As soon as persecution began, or even suspicion of the truth, the poets would see the necessity for veiling their thoughts under carefully-constructed allegories, and while they chanted a monotonous refrain on one of the many rules of love, secretly inculcated a code of doctrines more subversive than any the Church had yet combated. Occasionally we hear a voice which speaks aloud, and plainly enough, to let us know the kind of thing that was whispered. Thus Fauriel gives the following from Pierre Cardinal.[52] He is considering the insoluble problem of suffering and evil, and cries, with a boldness that has more despair than blasphemy in it—'At the Last Day I shall say, myself, to God that He fails in His duty to His children if He thinks to destroy them and plunge them into Hell.... God ought to use gentleness and to keep His souls from trespass.'
Voluptuous, loose in morals, satirical, and careless as these poets were, they yet have the merit of boldly using thought, and carrying conviction to its logical and legitimate end. They anticipated the movement of the fifteenth century, without its knowledge and higher light: their penalty was extermination, thorough and complete. The land was destroyed; its cities burned; the people massacred; Pope and kings combined to make a desert, and to call it peace.
What could the Church do more? What indeed, could she do less? For the war was a struggle for existence, and the heresies of Provence were only the most formidable in a general movement of free thought which shook the powers of Rome to its very foundations.
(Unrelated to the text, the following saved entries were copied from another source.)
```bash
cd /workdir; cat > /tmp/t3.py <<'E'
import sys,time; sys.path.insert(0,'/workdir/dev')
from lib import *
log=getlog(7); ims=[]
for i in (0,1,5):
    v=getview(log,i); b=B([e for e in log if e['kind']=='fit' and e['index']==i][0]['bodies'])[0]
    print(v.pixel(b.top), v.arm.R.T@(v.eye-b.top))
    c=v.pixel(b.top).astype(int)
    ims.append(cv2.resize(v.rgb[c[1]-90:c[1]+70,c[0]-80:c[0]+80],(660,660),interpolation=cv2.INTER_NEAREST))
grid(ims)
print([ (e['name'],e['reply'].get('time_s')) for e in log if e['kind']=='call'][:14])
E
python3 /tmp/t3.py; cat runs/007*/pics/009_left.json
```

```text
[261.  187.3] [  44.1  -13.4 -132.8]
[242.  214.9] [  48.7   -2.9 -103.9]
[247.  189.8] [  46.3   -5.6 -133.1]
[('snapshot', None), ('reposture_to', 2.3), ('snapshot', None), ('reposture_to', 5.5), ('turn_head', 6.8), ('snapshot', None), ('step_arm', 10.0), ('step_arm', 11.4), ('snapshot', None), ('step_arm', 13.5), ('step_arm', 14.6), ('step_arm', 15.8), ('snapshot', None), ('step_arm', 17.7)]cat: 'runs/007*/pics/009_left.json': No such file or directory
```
But one thing the Church could not do. The flame of insubordination and opposition could be handed down in secret. Things that could not be attacked openly, might be attacked secretly. There were secret societies in the Middle Ages, which had a real and definite object, the danger and the terror of the Church.[53] And to this day Rome excommunicates the members of all secret societies, whether the mild and convivial Freemason or the bloodthirsty Fenian. The Society of Jesus is the only secret society to which a Roman Catholic may belong. Guillaume de Lorris belongs to a time when doctrine was secretly assailed; his successor, Jean de Meung, to a time when practice was openly assailed. For men very soon left off attacking their enemies by allegory, and Guillaume de Lorris, if he was indeed one of that school, was one of its last disciples.